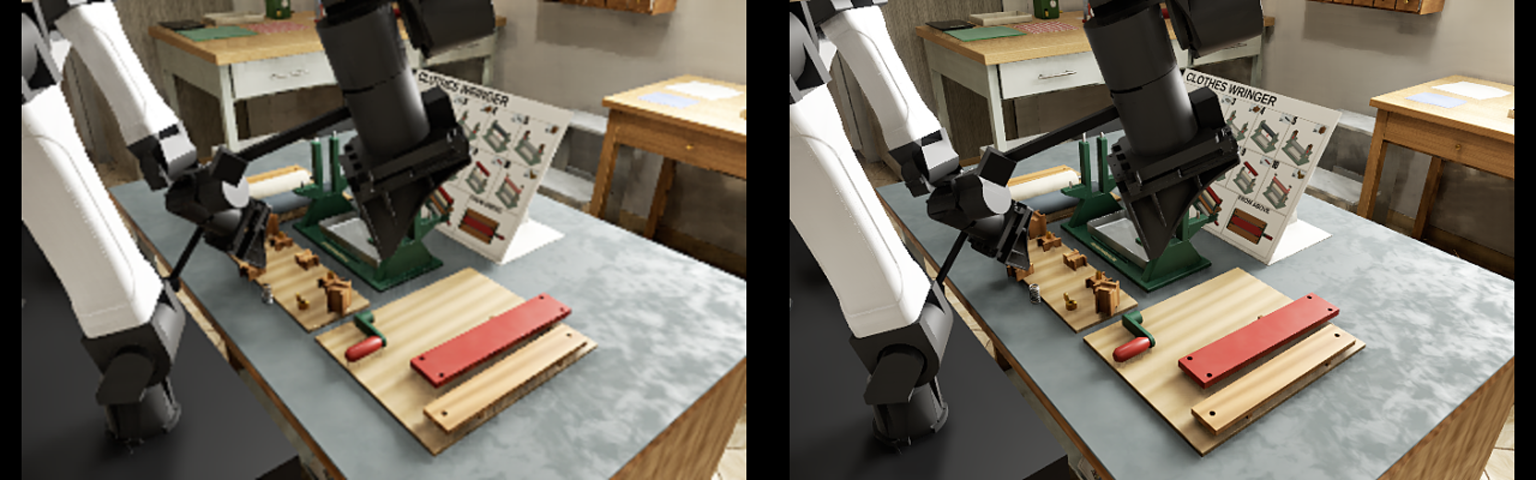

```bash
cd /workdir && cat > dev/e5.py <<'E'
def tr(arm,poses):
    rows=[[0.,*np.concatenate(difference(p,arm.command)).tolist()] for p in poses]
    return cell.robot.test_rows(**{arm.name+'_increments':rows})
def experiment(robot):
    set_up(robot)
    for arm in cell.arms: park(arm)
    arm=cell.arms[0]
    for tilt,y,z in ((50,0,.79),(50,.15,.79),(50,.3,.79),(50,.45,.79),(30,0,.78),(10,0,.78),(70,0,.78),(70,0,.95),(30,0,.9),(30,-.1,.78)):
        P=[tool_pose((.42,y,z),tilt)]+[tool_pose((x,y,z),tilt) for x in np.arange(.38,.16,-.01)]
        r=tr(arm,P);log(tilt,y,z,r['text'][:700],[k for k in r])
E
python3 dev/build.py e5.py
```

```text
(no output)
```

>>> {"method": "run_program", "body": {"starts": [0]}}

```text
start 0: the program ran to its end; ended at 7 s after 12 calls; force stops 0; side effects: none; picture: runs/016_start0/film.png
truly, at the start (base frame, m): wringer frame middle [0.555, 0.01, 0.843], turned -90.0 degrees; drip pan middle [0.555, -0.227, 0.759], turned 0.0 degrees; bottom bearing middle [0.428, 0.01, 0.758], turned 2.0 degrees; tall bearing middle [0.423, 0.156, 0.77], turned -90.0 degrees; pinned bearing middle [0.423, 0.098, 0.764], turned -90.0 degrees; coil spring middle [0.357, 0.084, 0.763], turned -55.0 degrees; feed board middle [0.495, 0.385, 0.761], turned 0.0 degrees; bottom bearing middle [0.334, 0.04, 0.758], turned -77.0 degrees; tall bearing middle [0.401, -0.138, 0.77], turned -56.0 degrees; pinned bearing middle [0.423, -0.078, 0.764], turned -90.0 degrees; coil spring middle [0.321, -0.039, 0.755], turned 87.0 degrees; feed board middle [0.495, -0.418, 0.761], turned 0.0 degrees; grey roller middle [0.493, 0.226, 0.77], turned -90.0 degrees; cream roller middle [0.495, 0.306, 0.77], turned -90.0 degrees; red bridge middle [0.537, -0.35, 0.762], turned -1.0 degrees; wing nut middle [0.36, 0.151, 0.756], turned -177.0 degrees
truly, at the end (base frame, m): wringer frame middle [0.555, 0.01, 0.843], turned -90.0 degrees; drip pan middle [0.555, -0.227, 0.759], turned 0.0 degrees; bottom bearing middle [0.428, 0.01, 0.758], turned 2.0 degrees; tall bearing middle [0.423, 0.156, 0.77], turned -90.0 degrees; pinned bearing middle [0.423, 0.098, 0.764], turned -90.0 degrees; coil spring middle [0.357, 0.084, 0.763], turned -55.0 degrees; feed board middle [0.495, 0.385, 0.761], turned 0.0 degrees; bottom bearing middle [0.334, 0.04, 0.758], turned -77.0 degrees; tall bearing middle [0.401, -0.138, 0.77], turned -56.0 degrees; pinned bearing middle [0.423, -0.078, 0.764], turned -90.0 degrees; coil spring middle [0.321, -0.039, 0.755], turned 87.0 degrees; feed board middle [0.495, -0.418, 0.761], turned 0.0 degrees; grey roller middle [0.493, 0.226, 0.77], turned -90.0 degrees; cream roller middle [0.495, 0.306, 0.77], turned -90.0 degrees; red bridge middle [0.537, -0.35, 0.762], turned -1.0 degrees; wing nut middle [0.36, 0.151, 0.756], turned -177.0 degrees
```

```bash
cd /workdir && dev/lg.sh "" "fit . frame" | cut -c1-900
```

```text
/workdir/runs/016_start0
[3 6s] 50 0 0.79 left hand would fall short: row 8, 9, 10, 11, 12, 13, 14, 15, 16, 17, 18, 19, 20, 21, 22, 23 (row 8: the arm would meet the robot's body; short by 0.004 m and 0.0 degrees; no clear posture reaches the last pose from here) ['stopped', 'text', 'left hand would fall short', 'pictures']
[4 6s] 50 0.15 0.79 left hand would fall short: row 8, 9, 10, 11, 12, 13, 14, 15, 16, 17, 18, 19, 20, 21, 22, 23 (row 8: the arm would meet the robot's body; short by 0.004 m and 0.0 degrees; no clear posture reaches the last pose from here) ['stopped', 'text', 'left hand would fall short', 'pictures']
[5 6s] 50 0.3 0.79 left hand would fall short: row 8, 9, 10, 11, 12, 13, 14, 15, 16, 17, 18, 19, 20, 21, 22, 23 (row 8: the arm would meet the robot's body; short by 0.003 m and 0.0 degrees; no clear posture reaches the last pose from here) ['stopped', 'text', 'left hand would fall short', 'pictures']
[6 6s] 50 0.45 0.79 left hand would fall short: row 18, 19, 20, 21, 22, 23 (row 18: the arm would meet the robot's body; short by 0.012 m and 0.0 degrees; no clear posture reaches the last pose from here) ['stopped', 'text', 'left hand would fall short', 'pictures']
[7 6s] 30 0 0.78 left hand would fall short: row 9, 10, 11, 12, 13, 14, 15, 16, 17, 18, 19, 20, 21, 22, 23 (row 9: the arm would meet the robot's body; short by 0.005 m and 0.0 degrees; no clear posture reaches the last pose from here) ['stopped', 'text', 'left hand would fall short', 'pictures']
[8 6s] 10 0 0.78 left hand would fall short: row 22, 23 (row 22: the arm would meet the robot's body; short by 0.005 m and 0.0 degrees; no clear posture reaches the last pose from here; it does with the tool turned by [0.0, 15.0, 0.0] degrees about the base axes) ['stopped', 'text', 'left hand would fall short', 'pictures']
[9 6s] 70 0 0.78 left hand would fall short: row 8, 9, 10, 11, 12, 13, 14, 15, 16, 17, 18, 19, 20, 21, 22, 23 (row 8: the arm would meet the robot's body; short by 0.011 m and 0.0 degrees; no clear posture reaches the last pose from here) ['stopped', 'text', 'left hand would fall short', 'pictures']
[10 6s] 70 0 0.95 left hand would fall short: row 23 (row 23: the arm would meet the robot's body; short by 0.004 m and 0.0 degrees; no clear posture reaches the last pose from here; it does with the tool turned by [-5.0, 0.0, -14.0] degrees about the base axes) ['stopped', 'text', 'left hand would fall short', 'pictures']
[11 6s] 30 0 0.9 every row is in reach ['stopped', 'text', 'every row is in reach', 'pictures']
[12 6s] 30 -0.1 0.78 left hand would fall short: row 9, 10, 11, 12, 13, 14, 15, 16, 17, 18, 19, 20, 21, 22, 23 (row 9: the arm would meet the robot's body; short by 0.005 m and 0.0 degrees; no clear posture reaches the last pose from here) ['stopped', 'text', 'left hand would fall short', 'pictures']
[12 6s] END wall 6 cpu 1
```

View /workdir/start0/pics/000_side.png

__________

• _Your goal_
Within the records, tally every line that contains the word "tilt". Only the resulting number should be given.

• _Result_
3